The pitching staff remains in flux as the Mariners continue to scramble to compensate for injuries to Hisashi Iwakuma and Taijuan Walker, an All-Star and the organization’s top prospect.
Neither is expected to be ready for the rotation before mid-to-late April.
Long-time ace Felix Hernandez remains the only lock for the starting five, but it’s hard to see how rookie lefty James Paxton, after four mostly strong outings, doesn’t get a spot.
Erasmo Ramirez finished last season in the rotation and has also pitched well in four appearances. So he, too, looms as a strong candidate.
The other two jobs remain a battle between two veterans in camp on minor-league contracts (Scott Baker and Randy Wolf), returnee Blake Beavan and a Cuban defector (Roenis Elias) making a strong push.
Brandon Maurer entered camp as a possibility but ongoing back soreness effectively torpedoed his chances.

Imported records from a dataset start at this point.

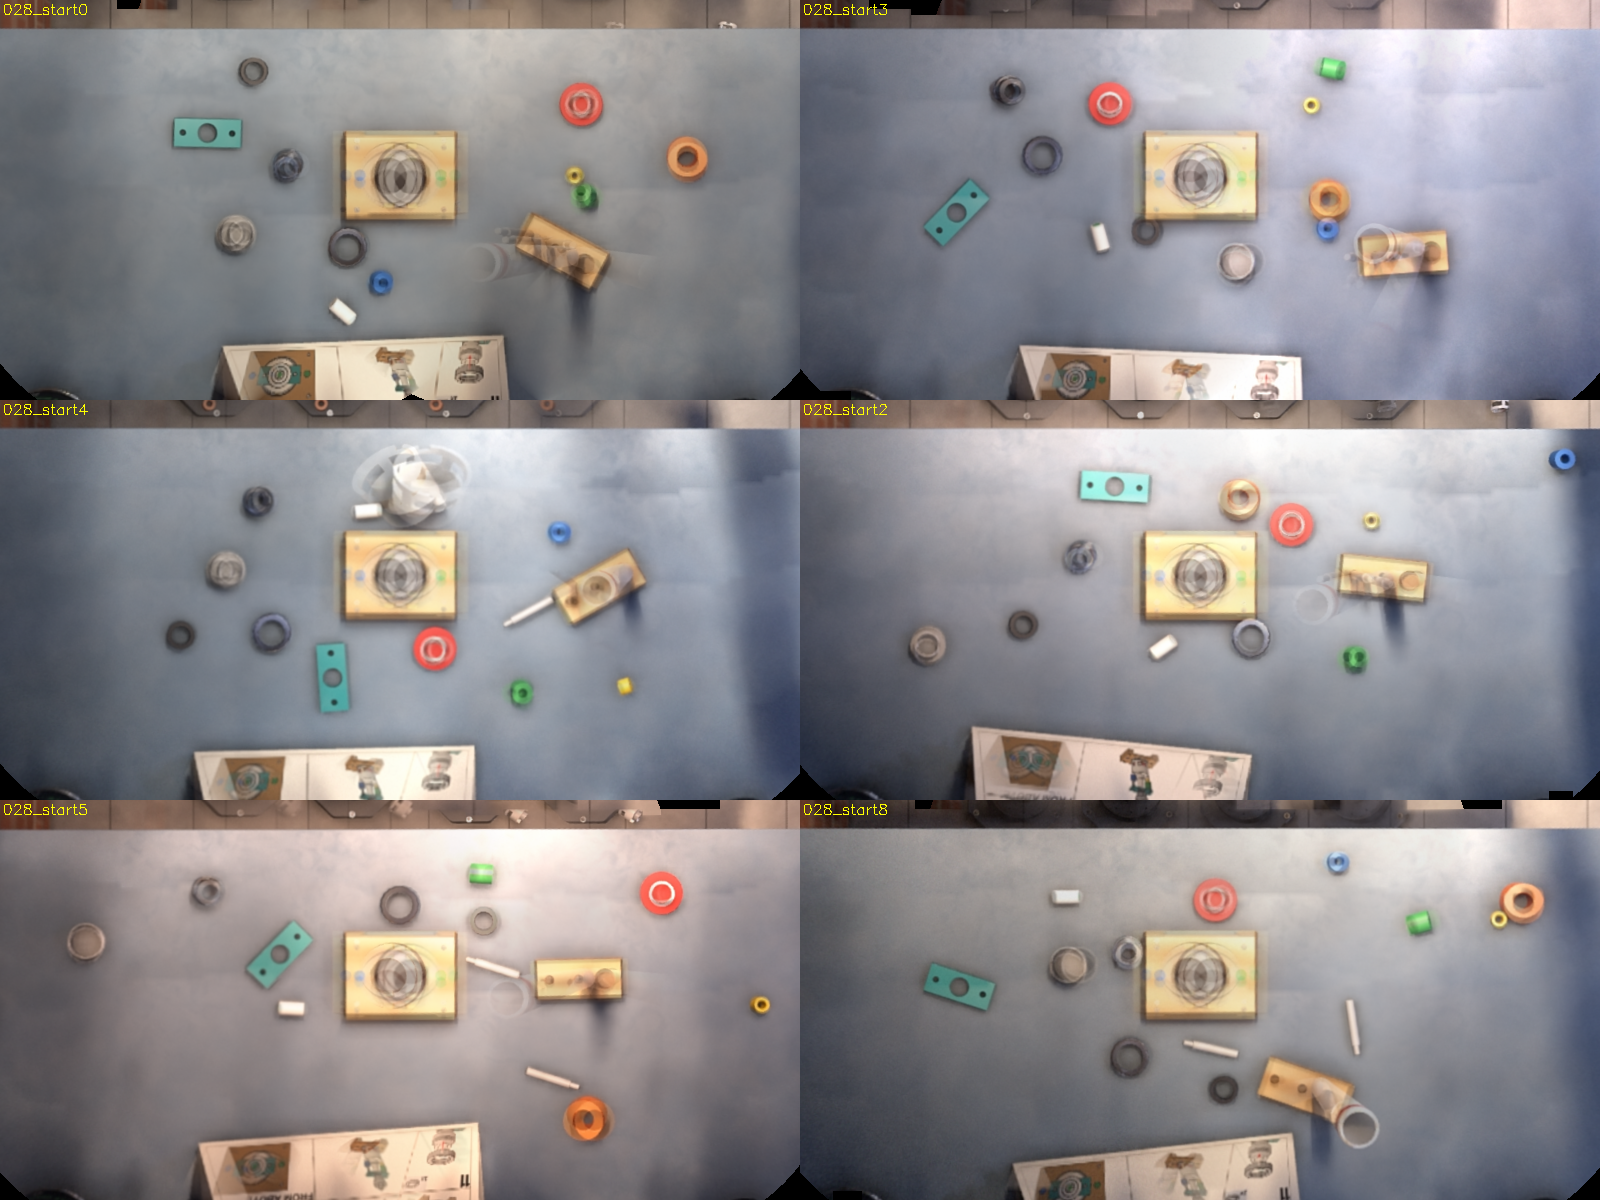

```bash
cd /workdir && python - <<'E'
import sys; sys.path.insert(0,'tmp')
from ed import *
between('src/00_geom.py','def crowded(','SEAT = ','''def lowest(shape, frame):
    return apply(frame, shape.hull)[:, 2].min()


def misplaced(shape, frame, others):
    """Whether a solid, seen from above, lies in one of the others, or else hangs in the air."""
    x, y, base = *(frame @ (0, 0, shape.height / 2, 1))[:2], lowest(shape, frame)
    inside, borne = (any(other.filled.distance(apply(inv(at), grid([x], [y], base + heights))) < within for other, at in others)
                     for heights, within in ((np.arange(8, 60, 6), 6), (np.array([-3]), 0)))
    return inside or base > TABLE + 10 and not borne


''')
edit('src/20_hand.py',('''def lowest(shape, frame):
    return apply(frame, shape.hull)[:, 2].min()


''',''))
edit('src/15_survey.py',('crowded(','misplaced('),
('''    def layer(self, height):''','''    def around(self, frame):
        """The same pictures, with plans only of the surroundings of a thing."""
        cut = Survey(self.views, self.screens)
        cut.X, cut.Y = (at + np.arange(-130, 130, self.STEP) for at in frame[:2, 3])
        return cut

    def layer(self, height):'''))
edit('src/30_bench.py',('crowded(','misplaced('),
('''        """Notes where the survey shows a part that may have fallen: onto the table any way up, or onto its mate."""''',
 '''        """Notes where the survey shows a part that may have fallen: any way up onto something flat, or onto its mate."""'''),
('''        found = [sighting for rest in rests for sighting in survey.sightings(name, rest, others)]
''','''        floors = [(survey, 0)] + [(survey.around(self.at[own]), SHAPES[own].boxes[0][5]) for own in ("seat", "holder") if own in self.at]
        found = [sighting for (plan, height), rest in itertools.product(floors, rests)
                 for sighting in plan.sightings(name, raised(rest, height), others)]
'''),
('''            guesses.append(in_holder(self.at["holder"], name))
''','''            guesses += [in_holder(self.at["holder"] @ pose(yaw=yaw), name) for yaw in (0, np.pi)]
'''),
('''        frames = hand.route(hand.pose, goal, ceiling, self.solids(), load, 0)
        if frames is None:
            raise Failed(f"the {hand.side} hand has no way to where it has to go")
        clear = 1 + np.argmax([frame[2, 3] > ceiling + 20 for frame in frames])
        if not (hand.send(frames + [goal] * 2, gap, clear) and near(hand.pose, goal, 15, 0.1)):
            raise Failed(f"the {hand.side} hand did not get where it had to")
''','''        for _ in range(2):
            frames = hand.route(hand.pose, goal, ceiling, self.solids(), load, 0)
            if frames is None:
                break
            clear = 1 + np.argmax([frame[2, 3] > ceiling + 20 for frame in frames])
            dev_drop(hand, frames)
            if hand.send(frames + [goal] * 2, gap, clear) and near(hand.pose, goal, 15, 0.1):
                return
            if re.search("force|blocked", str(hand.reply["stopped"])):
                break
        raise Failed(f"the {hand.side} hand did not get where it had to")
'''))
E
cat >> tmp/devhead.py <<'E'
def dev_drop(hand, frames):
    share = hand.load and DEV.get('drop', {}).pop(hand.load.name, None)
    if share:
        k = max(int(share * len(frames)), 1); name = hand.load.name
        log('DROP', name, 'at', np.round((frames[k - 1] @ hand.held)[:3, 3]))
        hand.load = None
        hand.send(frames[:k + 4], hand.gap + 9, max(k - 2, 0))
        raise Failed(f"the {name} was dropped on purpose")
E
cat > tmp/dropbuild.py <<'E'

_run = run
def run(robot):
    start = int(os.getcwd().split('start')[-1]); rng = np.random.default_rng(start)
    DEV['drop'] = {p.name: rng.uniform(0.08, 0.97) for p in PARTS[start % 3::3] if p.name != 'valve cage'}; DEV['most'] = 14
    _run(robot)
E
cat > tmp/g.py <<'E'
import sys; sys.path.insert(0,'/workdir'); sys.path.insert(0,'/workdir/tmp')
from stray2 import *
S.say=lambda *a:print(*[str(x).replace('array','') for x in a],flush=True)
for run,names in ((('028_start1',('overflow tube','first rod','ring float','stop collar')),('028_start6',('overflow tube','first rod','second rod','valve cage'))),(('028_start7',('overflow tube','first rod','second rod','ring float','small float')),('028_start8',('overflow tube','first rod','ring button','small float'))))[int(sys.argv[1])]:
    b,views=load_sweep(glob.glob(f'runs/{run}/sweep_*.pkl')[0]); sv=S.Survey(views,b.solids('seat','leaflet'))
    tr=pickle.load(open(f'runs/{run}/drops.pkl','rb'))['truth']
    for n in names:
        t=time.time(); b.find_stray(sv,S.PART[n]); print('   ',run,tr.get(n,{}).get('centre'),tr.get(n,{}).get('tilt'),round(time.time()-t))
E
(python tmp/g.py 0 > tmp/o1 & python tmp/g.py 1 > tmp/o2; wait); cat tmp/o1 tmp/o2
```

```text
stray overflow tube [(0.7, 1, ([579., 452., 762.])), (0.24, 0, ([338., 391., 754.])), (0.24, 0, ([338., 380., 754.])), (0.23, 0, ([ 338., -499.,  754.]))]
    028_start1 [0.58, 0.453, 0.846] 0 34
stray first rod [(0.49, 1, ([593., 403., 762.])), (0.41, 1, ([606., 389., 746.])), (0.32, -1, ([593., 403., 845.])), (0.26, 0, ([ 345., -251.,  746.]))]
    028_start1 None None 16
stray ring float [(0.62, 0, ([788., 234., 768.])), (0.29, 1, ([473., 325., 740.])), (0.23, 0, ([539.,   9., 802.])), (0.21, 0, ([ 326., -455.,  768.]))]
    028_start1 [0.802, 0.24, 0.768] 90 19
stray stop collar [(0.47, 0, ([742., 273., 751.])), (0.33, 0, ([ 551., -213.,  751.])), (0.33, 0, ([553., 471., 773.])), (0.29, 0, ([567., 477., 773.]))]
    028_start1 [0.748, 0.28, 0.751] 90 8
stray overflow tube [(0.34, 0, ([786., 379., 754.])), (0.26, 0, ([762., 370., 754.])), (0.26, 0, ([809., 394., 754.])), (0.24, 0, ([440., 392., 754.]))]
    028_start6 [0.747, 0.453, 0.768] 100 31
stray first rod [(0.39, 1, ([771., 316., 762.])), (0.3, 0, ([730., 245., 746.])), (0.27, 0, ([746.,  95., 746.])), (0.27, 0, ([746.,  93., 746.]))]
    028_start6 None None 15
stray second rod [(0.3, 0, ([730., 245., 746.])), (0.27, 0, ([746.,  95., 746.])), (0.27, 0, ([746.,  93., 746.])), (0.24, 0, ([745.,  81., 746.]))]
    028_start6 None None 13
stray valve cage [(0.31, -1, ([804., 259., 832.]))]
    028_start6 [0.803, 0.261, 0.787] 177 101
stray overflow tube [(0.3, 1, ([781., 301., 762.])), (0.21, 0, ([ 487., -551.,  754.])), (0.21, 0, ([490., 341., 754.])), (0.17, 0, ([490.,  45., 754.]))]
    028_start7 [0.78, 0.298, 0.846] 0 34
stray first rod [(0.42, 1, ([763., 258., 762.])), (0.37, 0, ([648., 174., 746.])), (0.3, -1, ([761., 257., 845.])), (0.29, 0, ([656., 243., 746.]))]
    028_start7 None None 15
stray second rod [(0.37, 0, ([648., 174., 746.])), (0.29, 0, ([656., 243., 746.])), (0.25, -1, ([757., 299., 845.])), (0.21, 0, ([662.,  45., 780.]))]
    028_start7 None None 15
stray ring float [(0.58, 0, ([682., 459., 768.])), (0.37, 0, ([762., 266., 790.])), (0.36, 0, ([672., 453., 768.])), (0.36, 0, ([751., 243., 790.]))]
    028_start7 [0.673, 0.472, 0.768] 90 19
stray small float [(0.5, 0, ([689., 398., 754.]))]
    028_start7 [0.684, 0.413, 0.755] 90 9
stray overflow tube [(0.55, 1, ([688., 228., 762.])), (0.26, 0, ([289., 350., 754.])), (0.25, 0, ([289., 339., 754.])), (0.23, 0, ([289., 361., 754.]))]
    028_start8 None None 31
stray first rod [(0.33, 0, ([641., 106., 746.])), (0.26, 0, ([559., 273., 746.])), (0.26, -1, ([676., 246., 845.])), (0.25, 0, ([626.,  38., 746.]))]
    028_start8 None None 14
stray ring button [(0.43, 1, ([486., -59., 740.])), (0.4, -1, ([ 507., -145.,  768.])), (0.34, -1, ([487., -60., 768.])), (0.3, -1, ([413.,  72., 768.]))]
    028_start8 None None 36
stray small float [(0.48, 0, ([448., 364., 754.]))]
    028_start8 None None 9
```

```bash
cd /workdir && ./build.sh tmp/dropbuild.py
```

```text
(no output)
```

He’s not expected to begin throwing again until the weekend.
“Not good,” McClendon agreed.
Elias made another strong statement Sunday by limiting the Angels to one run and two hits in five innings.
“He’s still here,” McClendon said. “He threw a lot of strikes. I thought he showed a lot of poise. He’s down in the zone ... pretty good.”
All have pitched well at times, but keep this in mind: Baker (like Chavez) must be notified by March 25 if he will make the club. That figures to be an early indicator of what the Mariners are thinking.
The losers seem more likely to head to Tacoma rather than serve as a swingman/long man in the bullpen.
“Look,” McClendon said, “you’re going to need during the course of the season, if you’re lucky, seven or eight starters. Somebody has to be there and ready to step in.”
A projected seven-man relief corps has five locks or near-locks in veteran closer Fernando Rodney, former closers Tom Wilhelmsen and Danny Farquhar, lefty Charlie Furbush and hard-throwing Yoervis Medina.
The preference for a second lefty should benefit Lucas Luetge or non-roster invite Joe Beimel, which leaves just one spot: long reliever.
If the losers in the rotation competition head to Tacoma, that positions Hector Noesi and Zach Miner as top possibilities. Miner has pitched better, but he would need to be added to the 40-man roster.
Noesi, in contrast, is out of options. That means he can’t be sent to the minors unless he clears waivers. Is he worth keeping for the sake of inventory even if he isn’t the most-deserving candidate?
That question, and lots of others, still need to be answered.